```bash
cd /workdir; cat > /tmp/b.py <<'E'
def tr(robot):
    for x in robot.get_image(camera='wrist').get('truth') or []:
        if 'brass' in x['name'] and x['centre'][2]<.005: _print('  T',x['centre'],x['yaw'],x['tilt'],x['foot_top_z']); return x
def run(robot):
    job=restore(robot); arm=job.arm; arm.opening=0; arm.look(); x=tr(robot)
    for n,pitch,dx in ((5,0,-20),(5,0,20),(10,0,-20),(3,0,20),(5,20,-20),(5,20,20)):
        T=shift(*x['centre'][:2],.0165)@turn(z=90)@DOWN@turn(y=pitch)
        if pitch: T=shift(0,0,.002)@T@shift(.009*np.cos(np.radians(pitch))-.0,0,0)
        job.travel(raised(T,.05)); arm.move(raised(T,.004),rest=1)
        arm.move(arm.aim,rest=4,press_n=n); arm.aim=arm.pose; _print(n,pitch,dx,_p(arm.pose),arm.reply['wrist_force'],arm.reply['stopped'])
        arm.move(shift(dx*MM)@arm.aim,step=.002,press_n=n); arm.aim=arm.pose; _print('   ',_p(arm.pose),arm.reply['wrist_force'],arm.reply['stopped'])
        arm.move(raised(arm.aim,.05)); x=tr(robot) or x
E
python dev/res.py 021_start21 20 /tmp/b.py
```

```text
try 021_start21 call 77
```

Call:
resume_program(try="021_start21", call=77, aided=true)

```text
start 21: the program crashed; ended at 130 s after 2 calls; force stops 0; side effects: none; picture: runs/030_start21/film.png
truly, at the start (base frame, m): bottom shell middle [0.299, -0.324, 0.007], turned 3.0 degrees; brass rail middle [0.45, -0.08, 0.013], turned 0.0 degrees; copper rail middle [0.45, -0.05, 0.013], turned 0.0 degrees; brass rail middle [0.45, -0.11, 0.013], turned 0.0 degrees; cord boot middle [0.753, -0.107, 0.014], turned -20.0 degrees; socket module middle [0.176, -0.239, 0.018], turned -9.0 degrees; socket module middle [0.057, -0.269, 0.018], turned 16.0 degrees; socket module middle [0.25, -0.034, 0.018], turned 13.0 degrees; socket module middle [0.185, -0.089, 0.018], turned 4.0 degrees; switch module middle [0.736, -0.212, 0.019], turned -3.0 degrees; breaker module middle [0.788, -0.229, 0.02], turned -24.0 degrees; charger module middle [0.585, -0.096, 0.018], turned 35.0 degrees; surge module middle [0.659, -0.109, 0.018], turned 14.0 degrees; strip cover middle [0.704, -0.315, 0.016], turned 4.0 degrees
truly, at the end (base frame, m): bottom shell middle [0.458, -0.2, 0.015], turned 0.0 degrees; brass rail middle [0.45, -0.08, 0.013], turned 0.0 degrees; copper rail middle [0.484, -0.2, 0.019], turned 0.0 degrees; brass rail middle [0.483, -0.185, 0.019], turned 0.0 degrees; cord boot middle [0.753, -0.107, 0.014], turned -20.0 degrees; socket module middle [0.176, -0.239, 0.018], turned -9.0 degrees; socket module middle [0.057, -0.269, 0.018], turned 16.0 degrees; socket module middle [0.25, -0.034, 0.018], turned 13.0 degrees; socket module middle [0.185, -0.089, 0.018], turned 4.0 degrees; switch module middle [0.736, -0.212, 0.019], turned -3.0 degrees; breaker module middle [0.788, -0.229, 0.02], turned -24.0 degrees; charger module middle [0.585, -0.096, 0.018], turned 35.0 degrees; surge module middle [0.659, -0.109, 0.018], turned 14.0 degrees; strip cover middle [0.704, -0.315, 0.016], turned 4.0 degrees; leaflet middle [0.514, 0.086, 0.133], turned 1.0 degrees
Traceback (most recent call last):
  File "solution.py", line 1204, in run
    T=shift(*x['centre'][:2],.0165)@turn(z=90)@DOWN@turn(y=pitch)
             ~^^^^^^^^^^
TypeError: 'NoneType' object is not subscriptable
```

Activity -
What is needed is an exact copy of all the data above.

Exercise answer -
```bash
cd /workdir; cat > /tmp/b.py <<'E'
def tr(robot):
    for x in robot.get_image(camera='wrist').get('truth') or []:
        if 'brass' in x['name'] and x['centre'][2]<.005: _print('  T',x['centre'],x['yaw'],x['tilt'],x['foot_top_z']); return x
def run(robot):
    job=restore(robot); arm=job.arm; arm.opening=0; arm.look(); x=tr(robot)
    for n,pitch,dx in ((5,0,-20),(5,0,20),(10,0,-20),(3,0,20),(5,20,-20),(5,20,20)):
        T=shift(*x['centre'][:2],.0165)@turn(z=90)@DOWN@turn(y=pitch)
        if pitch: T=shift(0,0,.002)@T@shift(.009*np.cos(np.radians(pitch))-.0,0,0)
        job.travel(raised(T,.05)); arm.move(raised(T,.004),rest=1)
        arm.move(arm.aim,rest=4,press_n=n); arm.aim=arm.pose; _print(n,pitch,dx,_p(arm.pose),arm.reply['wrist_force'],arm.reply['stopped'])
        arm.move(shift(dx*MM)@arm.aim,step=.002,press_n=n); arm.aim=arm.pose; _print('   ',_p(arm.pose),arm.reply['wrist_force'],arm.reply['stopped'])
        arm.move(raised(arm.aim,.05)); x=tr(robot) or x
E
python dev/res.py 021_start21 20 /tmp/b.py
```

```text
try 021_start21 call 77
```

Call:
resume_program(try="021_start21", call=77, aided=true)

```text
start 21: the program crashed; ended at 130 s after 2 calls; force stops 0; side effects: none; picture: runs/030_start21/film.png
truly, at the start (base frame, m): bottom shell middle [0.299, -0.324, 0.007], turned 3.0 degrees; brass rail middle [0.45, -0.08, 0.013], turned 0.0 degrees; copper rail middle [0.45, -0.05, 0.013], turned 0.0 degrees; brass rail middle [0.45, -0.11, 0.013], turned 0.0 degrees; cord boot middle [0.753, -0.107, 0.014], turned -20.0 degrees; socket module middle [0.176, -0.239, 0.018], turned -9.0 degrees; socket module middle [0.057, -0.269, 0.018], turned 16.0 degrees; socket module middle [0.25, -0.034, 0.018], turned 13.0 degrees; socket module middle [0.185, -0.089, 0.018], turned 4.0 degrees; switch module middle [0.736, -0.212, 0.019], turned -3.0 degrees; breaker module middle [0.788, -0.229, 0.02], turned -24.0 degrees; charger module middle [0.585, -0.096, 0.018], turned 35.0 degrees; surge module middle [0.659, -0.109, 0.018], turned 14.0 degrees; strip cover middle [0.704, -0.315, 0.016], turned 4.0 degrees
truly, at the end (base frame, m): bottom shell middle [0.458, -0.2, 0.015], turned 0.0 degrees; brass rail middle [0.45, -0.08, 0.013], turned 0.0 degrees; copper rail middle [0.484, -0.2, 0.019], turned 0.0 degrees; brass rail middle [0.483, -0.185, 0.019], turned 0.0 degrees; cord boot middle [0.753, -0.107, 0.014], turned -20.0 degrees; socket module middle [0.176, -0.239, 0.018], turned -9.0 degrees; socket module middle [0.057, -0.269, 0.018], turned 16.0 degrees; socket module middle [0.25, -0.034, 0.018], turned 13.0 degrees; socket module middle [0.185, -0.089, 0.018], turned 4.0 degrees; switch module middle [0.736, -0.212, 0.019], turned -3.0 degrees; breaker module middle [0.788, -0.229, 0.02], turned -24.0 degrees; charger module middle [0.585, -0.096, 0.018], turned 35.0 degrees; surge module middle [0.659, -0.109, 0.018], turned 14.0 degrees; strip cover middle [0.704, -0.315, 0.016], turned 4.0 degrees; leaflet middle [0.514, 0.086, 0.133], turned 1.0 degrees
Traceback (most recent call last):
  File "solution.py", line 1204, in run
    T=shift(*x['centre'][:2],.0165)@turn(z=90)@DOWN@turn(y=pitch)
             ~^^^^^^^^^^
TypeError: 'NoneType' object is not subscriptable
```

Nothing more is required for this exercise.